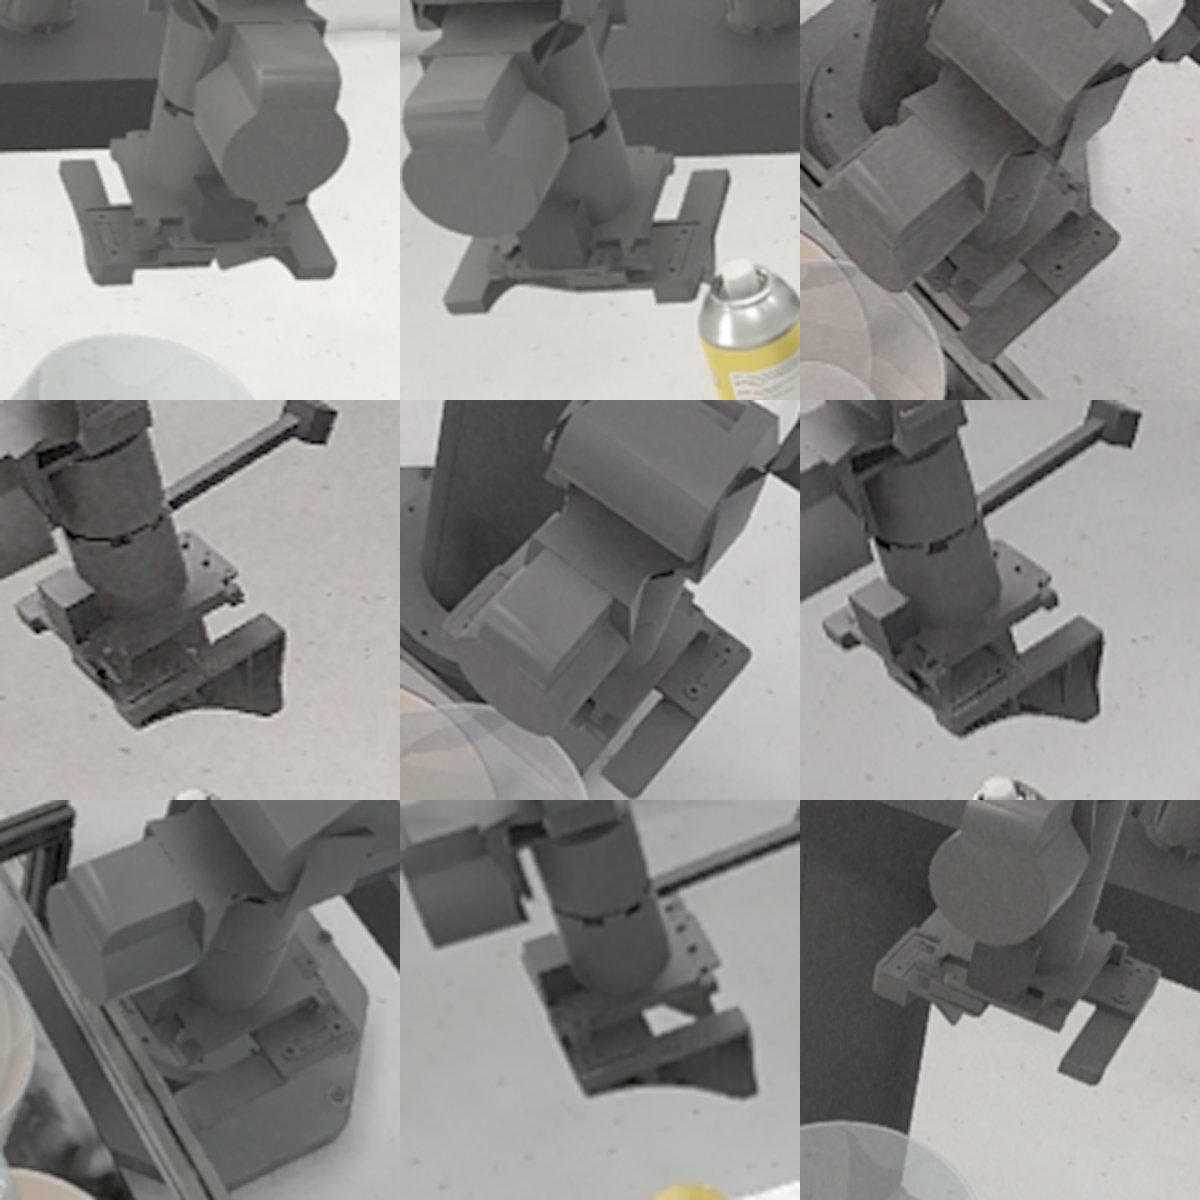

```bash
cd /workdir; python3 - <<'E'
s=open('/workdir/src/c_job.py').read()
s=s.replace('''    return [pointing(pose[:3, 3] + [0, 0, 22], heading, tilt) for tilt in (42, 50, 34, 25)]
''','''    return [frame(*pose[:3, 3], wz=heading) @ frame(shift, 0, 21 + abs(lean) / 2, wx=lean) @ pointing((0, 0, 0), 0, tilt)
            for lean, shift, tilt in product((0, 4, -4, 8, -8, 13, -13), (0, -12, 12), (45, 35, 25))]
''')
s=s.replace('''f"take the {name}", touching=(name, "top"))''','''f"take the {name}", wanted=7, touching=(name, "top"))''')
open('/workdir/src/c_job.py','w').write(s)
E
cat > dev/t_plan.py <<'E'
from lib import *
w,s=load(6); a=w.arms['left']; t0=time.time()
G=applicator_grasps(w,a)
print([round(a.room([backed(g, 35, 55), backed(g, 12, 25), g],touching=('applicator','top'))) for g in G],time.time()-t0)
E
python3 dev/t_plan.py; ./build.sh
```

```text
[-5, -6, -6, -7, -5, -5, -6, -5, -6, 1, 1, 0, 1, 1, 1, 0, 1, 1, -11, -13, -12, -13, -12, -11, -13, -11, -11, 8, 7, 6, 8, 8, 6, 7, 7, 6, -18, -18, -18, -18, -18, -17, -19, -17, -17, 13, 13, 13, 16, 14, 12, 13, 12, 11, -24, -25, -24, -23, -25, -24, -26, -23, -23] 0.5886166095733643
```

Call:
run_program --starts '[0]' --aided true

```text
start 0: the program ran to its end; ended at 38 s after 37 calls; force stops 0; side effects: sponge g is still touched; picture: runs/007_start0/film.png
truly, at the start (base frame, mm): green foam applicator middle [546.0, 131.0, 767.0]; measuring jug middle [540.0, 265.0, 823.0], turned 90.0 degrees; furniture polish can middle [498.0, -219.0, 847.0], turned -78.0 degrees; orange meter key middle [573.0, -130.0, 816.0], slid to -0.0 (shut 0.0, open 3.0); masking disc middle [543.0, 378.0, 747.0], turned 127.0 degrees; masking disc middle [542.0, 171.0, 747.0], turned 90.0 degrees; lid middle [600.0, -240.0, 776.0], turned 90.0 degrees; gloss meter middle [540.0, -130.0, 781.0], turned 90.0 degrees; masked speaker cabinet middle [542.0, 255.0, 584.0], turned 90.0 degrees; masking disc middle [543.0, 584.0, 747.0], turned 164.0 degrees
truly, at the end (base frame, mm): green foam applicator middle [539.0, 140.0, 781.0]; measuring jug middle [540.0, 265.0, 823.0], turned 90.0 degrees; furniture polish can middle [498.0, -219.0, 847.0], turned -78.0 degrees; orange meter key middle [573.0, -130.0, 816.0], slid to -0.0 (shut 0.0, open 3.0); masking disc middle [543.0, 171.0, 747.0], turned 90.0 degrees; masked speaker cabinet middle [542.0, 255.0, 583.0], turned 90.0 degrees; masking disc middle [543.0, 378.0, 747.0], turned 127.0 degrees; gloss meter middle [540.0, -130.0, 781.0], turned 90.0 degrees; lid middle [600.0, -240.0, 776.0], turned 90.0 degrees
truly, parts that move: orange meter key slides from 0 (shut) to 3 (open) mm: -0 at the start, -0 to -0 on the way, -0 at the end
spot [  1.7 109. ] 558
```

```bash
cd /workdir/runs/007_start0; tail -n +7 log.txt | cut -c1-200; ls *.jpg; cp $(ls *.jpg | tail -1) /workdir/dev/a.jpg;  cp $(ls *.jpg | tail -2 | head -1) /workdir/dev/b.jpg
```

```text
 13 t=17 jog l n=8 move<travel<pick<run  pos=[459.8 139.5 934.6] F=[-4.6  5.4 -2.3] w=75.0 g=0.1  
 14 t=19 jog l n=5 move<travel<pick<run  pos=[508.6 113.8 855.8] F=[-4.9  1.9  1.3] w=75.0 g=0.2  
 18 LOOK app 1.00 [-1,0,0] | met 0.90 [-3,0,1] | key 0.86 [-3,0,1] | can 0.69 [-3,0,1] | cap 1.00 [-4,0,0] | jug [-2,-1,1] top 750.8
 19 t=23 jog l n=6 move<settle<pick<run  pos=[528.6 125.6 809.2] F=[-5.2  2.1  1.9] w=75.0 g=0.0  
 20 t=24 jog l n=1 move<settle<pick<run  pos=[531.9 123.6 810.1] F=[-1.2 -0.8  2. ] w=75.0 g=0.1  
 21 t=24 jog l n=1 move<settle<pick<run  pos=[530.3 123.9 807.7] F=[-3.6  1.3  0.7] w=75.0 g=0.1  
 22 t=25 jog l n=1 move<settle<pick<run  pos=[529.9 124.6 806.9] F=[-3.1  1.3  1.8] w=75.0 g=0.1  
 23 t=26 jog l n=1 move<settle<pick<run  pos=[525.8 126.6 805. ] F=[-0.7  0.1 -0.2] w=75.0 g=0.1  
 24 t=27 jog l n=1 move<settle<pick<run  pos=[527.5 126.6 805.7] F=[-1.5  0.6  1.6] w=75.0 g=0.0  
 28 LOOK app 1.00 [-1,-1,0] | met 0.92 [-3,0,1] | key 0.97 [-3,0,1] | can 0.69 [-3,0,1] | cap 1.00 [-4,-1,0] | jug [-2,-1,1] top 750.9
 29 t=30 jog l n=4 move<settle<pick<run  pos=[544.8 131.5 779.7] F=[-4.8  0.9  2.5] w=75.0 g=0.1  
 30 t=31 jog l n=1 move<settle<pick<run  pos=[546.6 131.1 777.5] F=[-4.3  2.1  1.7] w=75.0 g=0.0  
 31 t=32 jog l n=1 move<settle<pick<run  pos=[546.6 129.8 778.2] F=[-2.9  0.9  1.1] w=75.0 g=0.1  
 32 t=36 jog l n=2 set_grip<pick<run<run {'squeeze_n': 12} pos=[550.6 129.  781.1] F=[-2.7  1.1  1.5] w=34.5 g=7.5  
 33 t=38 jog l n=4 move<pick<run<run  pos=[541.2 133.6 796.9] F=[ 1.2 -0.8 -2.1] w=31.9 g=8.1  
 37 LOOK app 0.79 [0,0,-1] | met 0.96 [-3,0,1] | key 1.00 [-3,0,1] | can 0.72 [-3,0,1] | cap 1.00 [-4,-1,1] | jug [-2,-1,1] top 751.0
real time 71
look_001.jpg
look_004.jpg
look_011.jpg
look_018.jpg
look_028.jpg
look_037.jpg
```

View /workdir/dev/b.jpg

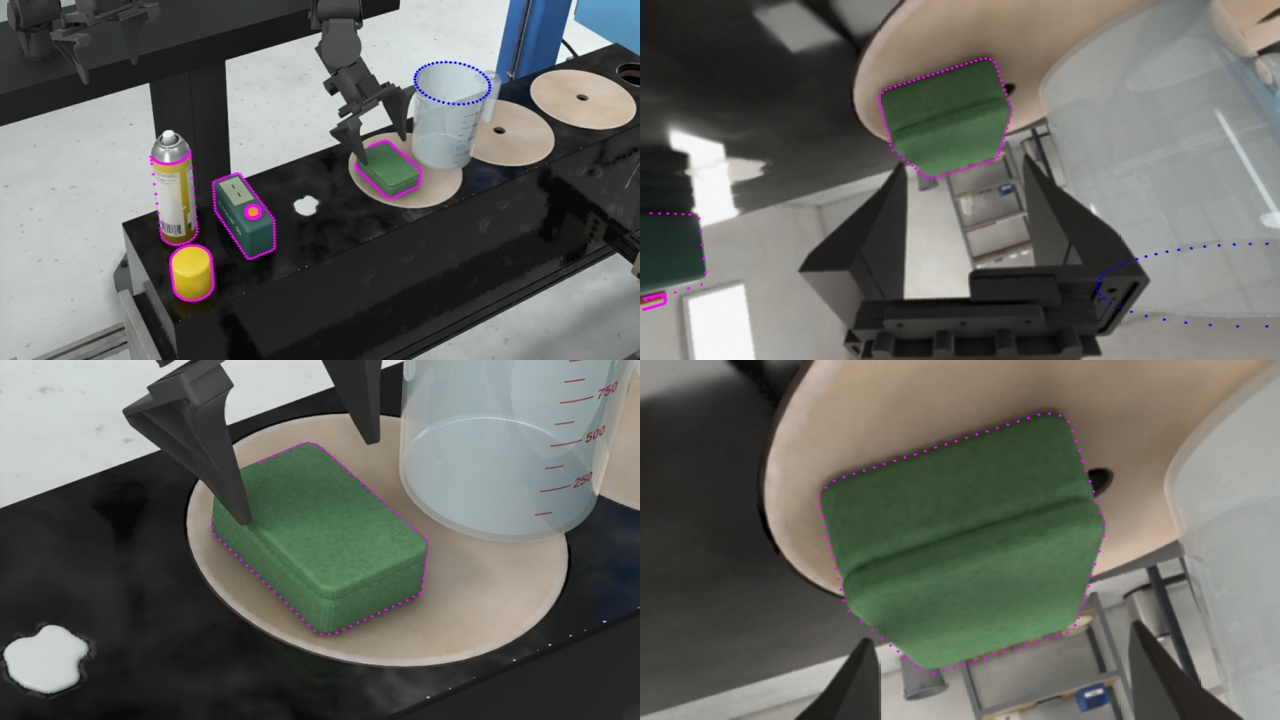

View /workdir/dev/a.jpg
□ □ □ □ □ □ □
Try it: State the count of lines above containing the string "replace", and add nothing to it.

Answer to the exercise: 2